I want to be careful about unitary, and the claim that no information is destroyed, etc. Careful. Really careful. Much more careful than that.

Heavily physics checks itself with experiments and, then, feels free to be sloppy with the math. But for considering wild stuff such as for goofy situations for wave functions, two particles entangled, the Einstein-Podolsky-Rosen (EPR) "spooky action at a distance", symmetry giving a conservation law, across billions of years and light years, I want the math correct right down to Bourbaki and axiomatic set theory -- no more of this sloppy stuff!

The sloppy math is why I left physics and continued with math. Now I'm ready, with enough solid math, to return to parts of physics, but just out of curiosity! I'll continue with the MIT QM lectures to get out of them what is there I don't know, but often I will have to be holding my nose over how he does the math. It's old for me: My ugrad physics prof kept telling me "Let's don't get hung up on the math". Well, I did and would say "Let's get the math straight. If we are going to differentiate under the integral sign, then let's hear about the dominated convergence theorem. And, by the way, for this stuff about integrating over unbounded sets, for that mostly we have to junk the Riemann integral and use the Lebesgue integral, so, let's do that. Let's start with sigma algebras, etc., something I never heard about in physics class!"

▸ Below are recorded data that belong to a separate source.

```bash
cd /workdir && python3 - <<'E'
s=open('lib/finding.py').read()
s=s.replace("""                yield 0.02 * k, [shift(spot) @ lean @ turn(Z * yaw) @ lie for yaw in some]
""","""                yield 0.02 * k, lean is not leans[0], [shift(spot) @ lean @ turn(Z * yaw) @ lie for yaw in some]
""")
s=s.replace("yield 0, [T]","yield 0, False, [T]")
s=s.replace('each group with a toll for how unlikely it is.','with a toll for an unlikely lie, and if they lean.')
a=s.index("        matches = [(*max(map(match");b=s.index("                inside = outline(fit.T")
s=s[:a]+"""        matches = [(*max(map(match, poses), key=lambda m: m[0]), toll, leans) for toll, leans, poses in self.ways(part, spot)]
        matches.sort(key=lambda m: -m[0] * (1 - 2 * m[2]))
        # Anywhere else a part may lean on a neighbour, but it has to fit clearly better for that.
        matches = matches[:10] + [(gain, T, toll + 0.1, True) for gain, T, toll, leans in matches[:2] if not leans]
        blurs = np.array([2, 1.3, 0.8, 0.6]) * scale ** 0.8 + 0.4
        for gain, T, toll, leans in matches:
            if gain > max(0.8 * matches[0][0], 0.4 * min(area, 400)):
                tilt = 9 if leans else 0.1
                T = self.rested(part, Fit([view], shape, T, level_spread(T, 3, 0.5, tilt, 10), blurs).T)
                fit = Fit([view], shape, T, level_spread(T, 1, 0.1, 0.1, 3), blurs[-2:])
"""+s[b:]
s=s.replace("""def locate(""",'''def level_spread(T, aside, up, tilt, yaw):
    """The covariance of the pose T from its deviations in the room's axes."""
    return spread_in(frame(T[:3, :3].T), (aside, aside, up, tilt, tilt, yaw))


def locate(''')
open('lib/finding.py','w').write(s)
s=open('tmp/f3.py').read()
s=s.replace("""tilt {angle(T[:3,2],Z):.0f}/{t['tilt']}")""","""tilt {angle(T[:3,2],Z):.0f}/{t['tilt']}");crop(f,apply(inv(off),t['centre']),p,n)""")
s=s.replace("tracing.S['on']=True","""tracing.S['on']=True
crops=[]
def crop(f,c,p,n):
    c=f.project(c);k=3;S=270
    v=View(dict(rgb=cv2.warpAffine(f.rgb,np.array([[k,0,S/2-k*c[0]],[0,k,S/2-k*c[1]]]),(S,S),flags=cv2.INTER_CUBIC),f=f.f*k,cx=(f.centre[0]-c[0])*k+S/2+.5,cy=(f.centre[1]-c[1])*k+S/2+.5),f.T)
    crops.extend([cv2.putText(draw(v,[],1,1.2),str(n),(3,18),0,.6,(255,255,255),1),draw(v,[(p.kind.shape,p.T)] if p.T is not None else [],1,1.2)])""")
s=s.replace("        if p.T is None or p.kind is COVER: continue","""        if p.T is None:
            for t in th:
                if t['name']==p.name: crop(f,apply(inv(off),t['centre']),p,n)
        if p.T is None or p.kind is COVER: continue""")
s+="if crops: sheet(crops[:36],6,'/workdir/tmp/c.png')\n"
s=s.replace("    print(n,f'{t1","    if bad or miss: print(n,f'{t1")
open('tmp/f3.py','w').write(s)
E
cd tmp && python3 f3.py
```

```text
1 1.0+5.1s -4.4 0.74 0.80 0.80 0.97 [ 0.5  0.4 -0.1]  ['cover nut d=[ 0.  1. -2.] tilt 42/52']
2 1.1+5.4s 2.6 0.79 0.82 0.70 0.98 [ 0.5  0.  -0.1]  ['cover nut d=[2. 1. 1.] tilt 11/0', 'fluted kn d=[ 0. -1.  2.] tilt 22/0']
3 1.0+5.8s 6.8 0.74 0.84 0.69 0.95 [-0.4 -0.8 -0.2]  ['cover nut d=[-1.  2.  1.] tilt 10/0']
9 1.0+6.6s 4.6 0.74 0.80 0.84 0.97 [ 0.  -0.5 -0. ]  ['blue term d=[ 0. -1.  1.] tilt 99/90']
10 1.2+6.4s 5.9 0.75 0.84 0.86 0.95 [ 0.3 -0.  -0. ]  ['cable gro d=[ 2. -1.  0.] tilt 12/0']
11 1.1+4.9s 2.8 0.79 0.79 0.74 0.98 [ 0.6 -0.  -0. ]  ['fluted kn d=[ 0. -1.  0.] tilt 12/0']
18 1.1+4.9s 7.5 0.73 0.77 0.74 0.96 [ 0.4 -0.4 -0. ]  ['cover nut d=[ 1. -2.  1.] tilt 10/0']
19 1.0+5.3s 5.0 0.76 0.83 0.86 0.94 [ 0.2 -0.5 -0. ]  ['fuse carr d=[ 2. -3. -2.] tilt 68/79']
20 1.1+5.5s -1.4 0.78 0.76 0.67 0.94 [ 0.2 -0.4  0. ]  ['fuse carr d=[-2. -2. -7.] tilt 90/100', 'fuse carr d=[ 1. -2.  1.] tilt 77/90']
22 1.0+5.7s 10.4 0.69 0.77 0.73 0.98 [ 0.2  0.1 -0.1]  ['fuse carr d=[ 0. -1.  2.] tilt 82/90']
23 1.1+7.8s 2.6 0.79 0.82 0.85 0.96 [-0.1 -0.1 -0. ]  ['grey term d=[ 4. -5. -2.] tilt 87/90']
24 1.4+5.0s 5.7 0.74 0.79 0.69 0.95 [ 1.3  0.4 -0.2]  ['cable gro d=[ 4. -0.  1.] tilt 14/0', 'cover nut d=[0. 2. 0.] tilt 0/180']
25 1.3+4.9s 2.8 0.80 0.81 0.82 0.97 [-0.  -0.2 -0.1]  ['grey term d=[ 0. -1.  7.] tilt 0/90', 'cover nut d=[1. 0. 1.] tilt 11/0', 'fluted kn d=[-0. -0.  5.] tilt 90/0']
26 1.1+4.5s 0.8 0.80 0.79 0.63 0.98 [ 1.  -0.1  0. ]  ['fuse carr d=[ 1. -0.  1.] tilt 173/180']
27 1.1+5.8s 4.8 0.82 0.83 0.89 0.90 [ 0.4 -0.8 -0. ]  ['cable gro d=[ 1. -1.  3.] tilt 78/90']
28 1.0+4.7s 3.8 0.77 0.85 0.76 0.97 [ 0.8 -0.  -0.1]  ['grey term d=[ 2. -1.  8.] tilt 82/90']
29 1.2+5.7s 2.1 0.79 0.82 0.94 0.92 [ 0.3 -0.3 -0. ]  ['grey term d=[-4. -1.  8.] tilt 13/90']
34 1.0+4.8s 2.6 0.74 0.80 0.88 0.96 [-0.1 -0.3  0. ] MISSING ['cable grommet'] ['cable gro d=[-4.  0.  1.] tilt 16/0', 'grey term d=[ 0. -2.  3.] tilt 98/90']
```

So, I can't push my wild guesses without more physics, and there I want to be careful about the math!


While a careful review of the foundations is valuable, and there's always a chance to find something others have missed, honestly it sounds like you're missing the physical intuitions a lot more than the maths. When I read what you wrote, thinking about unitarity came later; the immediate instinctive thought below even the level of language was "wrong, the wavefunction doesn't do that". I guess it depends what you want to do, but I'd suggest getting used to working with QM in the context of physical experiments, calculating energy levels and so on, and only looking to the foundations once you've got a better sense of how the formalism is supposed to work and what problems it's trying to solve.


I know about unitary in math. Just what QM does with it I don't know yet!

I'm eager enough to further develop my intuitive understanding. My ugrad physics prof said I had "a good feeling for physics" -- that was after I blew away everyone else in his freshman physics class!! :-)

Yes, being careful can yield new results in old fields. I've published two papers that apparently did that, one paper in optimization and the Kuhn-Tucker conditions and one in mathematical statistics.

In physics I'm not really trying to publish tricky papers at the core of the foundations, but I do get the impression that quite a lot about QM is still a bit fuzzy to nearly everyone.

So, I'd like to clean that up, as much as I can, both intuitively and mathematically.

Going into the details about how to get approximations, etc. about the orbitals of the water molecule, likely relevant enough for a physics student, seems a bit of a detail I'm willing to skip over. And generally I'm willing enough to take the results of the more famous experiments at essentially face value although might try to differ on the explanations.

My ugrad physics prof pushed hard on the MM experiment, Young's double slit, and Fabry-Perot, and it's amazing how close those remain to challenging current topics.


> I do get the impression that quite a lot about QM is still a bit fuzzy to nearly everyone.

I have the opposite experience; QM is really very clean, coherent, elegant, and well-understood - far more so than GR, I found. The people who want it to work like classical physics get themselves (and anyone who listens to them) awfully confused, but that confusion goes away, and you get a much better appreciation for what QM does if you put aside the "big questions" for a while and do some concrete computation. At least that's how it worked for me.